Final yang Kolosal: Review John Wick: Chapter 4

Kamis, 23 Mar 2023 14:00 WIB
Final yang Kolosal: Review John Wick: Chapter 4
Foto: Lionsgate Picture
Jakarta -

Apa yang audiens cari ketika menyaksikan film dari franchise John Wick? Adegan aksi tanpa henti? Karakter-karakter ikonik? Atau mungkin penceritaan tentang lore ekstensif sindikat kriminal The High Table yang telah dihadirkan sejak film pertamanya? Dalam instalasi keempatnya, John Wick: Chapter 4, franchise ini sekali lagi memberikan apa yang dicari oleh penggemarnya-dalam skala yang lebih kolosal dibanding seluruh pendahulunya.

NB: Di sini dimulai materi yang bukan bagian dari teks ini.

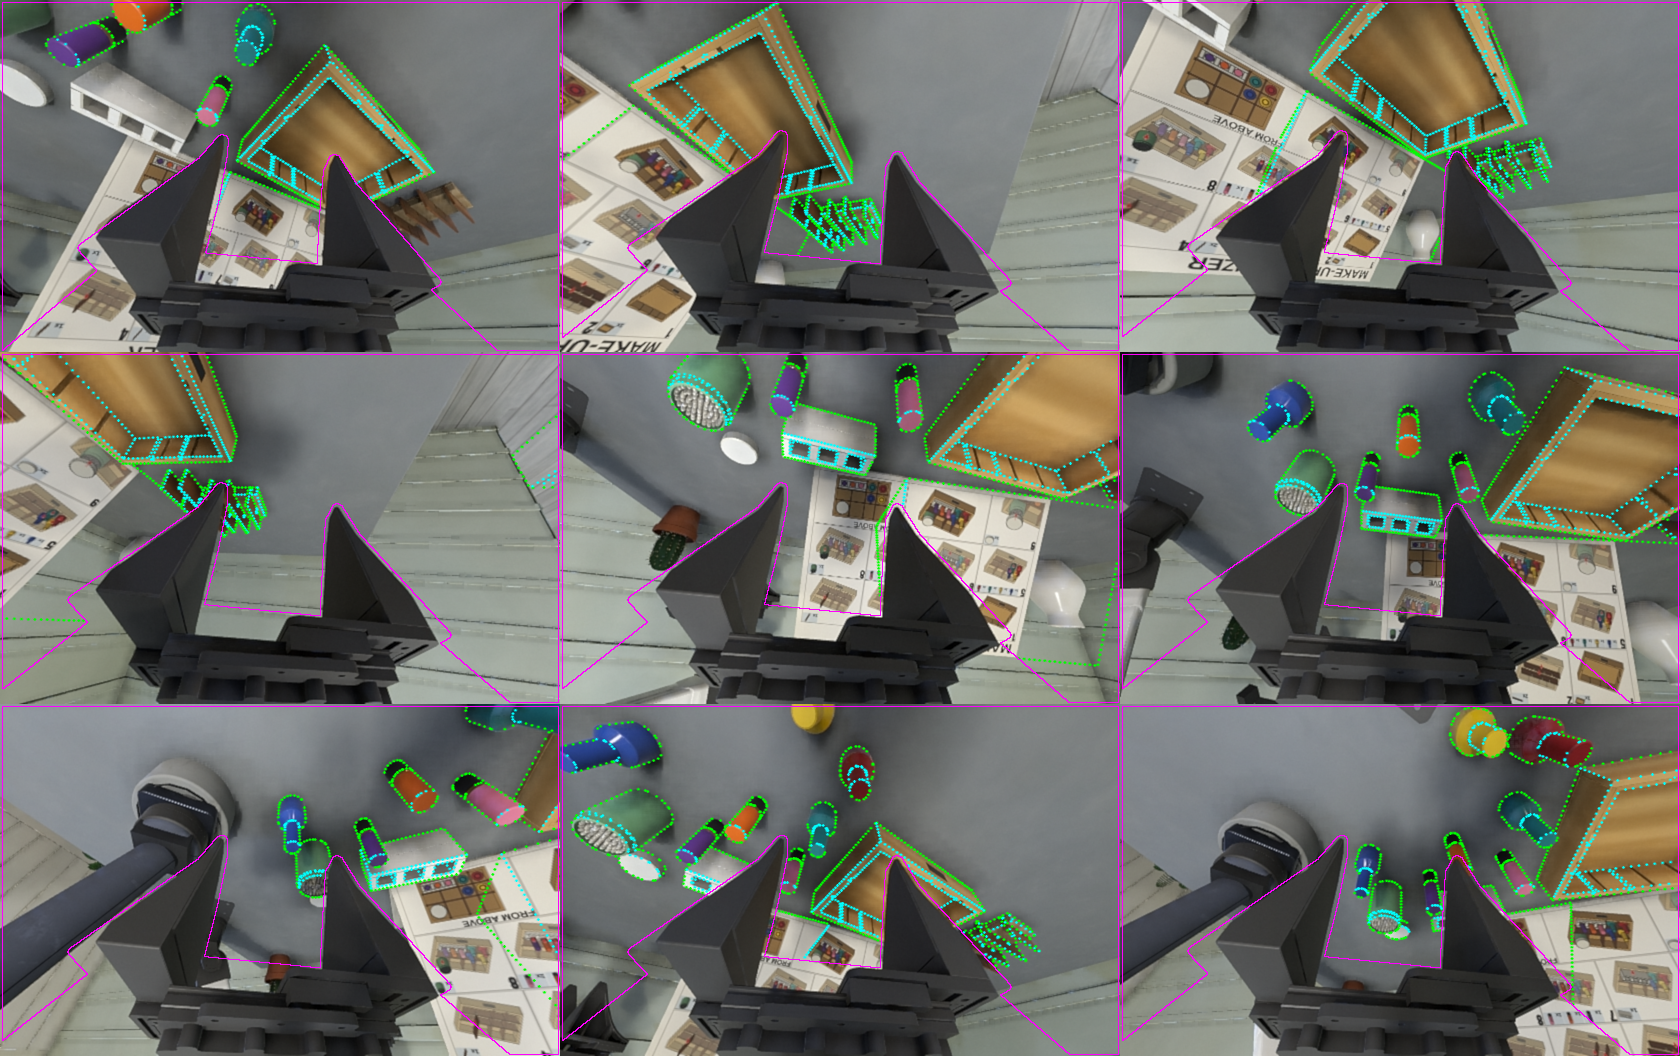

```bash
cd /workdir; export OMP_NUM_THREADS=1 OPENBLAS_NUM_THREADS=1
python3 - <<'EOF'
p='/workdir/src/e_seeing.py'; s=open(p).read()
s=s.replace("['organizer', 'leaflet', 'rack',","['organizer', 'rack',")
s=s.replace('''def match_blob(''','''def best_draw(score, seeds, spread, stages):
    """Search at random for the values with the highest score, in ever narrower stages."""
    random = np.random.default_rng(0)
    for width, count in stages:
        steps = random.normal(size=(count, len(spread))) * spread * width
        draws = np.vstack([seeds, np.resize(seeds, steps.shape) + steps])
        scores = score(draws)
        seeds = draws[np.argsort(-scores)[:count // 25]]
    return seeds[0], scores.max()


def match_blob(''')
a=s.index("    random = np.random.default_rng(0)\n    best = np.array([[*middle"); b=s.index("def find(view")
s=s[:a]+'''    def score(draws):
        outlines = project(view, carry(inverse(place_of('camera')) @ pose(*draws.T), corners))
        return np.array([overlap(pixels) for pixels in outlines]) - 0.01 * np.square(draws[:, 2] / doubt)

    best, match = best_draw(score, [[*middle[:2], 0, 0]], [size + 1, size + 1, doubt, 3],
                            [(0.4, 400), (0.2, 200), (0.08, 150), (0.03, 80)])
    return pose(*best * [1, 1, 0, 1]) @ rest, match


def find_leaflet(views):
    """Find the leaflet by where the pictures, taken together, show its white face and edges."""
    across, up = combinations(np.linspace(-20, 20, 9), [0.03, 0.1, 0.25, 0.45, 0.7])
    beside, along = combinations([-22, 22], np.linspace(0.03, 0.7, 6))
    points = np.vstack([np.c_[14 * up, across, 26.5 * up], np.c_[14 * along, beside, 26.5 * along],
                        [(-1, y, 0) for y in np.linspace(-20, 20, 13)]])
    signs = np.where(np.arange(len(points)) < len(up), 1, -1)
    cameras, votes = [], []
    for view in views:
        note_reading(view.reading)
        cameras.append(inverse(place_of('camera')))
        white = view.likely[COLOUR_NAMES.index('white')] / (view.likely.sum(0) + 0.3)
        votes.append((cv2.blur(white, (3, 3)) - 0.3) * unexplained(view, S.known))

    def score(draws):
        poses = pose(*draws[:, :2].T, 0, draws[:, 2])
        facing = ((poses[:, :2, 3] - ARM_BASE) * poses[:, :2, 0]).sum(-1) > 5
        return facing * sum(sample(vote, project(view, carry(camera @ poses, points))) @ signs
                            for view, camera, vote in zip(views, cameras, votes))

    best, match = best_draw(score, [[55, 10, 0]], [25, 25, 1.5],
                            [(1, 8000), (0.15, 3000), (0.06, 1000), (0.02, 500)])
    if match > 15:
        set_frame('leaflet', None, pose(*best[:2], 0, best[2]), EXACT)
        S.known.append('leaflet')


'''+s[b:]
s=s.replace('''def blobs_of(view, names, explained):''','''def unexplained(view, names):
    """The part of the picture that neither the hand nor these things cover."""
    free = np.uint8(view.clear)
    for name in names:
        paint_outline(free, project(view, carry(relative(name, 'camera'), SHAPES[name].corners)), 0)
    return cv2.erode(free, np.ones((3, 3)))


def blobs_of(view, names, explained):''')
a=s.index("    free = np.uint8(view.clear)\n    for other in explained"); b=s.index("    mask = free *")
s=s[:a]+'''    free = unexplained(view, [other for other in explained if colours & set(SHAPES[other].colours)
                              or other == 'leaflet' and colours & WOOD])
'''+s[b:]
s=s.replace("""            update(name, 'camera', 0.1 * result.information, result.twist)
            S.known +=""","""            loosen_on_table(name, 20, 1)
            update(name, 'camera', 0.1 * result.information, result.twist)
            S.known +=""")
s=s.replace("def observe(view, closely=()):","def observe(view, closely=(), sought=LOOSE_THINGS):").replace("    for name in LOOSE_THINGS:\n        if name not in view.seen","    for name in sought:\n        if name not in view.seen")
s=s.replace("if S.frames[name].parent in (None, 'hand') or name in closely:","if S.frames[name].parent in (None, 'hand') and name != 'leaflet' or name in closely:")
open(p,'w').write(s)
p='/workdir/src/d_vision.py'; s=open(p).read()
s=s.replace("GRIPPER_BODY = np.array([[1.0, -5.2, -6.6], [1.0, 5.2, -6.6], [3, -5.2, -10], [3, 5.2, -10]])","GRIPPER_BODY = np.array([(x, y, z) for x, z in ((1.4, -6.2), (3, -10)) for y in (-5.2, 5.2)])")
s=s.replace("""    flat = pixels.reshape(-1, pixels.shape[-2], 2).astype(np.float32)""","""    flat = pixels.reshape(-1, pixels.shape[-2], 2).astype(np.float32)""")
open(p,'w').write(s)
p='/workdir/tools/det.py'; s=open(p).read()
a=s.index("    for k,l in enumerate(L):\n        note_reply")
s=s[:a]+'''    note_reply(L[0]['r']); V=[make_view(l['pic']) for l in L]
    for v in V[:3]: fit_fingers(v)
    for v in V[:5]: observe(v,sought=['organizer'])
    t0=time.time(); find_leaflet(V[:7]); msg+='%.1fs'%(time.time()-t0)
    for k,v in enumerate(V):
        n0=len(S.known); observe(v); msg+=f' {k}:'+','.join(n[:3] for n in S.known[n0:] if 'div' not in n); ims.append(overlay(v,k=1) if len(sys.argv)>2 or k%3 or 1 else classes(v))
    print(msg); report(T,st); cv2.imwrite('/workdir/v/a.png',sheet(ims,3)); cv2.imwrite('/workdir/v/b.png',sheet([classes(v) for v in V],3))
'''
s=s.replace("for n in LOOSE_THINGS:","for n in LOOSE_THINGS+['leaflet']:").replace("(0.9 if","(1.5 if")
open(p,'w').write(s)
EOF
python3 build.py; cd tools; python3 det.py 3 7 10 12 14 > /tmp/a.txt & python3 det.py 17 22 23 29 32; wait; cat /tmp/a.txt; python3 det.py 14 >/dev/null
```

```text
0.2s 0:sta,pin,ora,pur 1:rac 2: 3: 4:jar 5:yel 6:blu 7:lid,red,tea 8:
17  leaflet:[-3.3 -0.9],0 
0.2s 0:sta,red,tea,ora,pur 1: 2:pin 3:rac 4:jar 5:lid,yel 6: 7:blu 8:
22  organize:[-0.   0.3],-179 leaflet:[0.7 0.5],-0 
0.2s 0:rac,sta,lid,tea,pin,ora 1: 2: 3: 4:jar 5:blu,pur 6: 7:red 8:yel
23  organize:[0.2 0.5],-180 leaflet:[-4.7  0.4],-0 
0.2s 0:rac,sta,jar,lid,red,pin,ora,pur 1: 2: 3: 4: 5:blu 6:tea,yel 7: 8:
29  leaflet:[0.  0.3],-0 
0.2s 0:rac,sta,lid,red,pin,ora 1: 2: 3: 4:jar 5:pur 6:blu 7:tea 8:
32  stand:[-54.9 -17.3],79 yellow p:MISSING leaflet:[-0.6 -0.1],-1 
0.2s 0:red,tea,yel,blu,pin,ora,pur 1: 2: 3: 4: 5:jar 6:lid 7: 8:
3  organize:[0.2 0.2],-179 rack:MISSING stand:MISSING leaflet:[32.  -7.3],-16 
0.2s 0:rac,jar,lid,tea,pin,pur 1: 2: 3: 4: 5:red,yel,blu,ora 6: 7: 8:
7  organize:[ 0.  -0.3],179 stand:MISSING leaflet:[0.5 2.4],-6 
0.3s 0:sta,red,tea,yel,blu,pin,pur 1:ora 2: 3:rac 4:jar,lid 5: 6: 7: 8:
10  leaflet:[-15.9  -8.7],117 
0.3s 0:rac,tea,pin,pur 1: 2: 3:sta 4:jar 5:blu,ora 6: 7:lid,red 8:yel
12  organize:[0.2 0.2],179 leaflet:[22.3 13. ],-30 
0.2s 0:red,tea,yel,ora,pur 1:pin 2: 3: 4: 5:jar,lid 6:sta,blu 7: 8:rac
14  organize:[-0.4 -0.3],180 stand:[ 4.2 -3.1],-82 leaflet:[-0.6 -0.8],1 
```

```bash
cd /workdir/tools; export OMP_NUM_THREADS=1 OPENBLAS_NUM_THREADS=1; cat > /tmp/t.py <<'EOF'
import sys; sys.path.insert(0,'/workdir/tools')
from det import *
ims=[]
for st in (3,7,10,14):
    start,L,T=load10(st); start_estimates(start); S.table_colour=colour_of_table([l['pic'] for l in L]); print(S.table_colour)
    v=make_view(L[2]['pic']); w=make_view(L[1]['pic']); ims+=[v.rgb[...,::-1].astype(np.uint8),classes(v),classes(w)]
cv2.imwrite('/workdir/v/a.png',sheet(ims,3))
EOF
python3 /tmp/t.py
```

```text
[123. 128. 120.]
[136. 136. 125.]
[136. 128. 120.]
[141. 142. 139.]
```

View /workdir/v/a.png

Film dibuka dengan montage latihan yang langsung dilanjutkan dengan pencarian John Wick (Keanu Reeves) terhadap "The Elder"-individu yang memimpin The High Table-ke Maroko untuk meminta kebebasannya. Setelah menerima pernyataan bahwa tak ada yang bisa ia lakukan untuk mengubah nasib Wick, Wick pun membunuhnya-tindakan yang memulai rangkaian kejadian film ini.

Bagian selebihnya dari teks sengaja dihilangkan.